Энн останавливается на посыпанном гравием переднем дворе, не сводя глаз с красного пятна, мелькающего на длинной подъездной аллее: почтальон. При виде мальчика-посыльного Энн испытывает — в высшей степени необычно для нее — что-то похожее на ненависть. Бедное непорочное дитя. Не его вина, что он принес письмо из дома: письмо, сообщавшее о смерти Уильяма Уэйтмана.

С тех пор она каждый день совершает мысленный ритуал. Когда есть несколько минут свободного времени, Энн представляет воскресную школу в Хоуорте. Она возвращает себя туда. Она наблюдает, как последние ученики с топотом выходят за порог. Она кладет перчатки на пюпитр, покидает школу, идет по тропинке к пасторату. Она поднимается по каменным ступенькам в комнату к тетушке, где та отсыпается от простуды. Она садится у камина. И каждый раз ждет чего-то нового.

Но оно не происходит. Каждый раз — отказ. А после отказа наступает неотвратимая смерть.

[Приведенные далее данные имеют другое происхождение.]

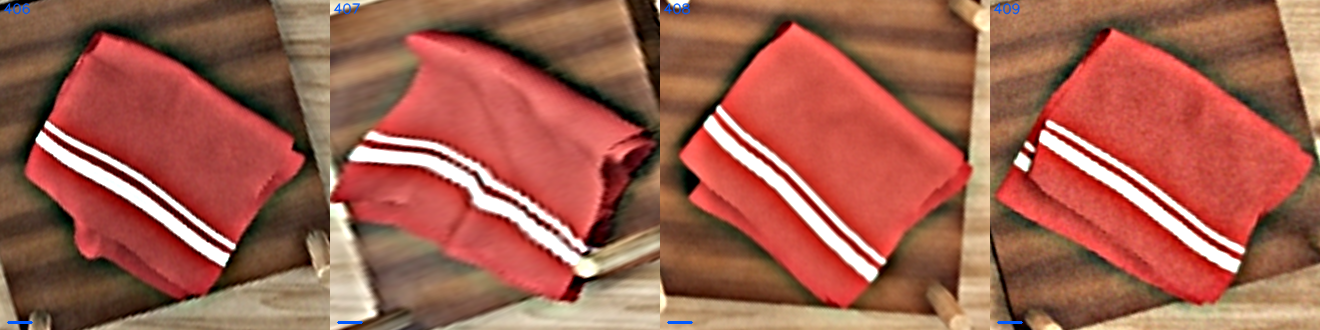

— Плохие новости? Кто? — спросила миссис Робинсон пытливо — быть может, ласково, — когда увидела, как заплаканная Энн спешно прячет письмо.

— Викарий моего папы, сударыня.

— Ах.

— Он был… он был очень молод.

— Боже мой! — воскликнула миссис Робинсон, вниманием которой уже завладел ее новый браслет. — Какая жалость.

А большего действительно не скажешь. Отказ привел к еще одному лишению: у нее не было права скорбеть, не было статуса, чтобы оплакивать. Какая жалость. Да, жалость, что она потакает этой слабости. Но она ничего не может с собой поделать, а скорее обладает слишком слабой волей, чтобы бороться с этим. (Энн верила — ясно и твердо, — что она плохой человек во многих отношениях.) Это было ее первой мыслью, когда миссис Робинсон освободила ее до обеда: «Ах, я могу потратить это время на тщетные сожаления».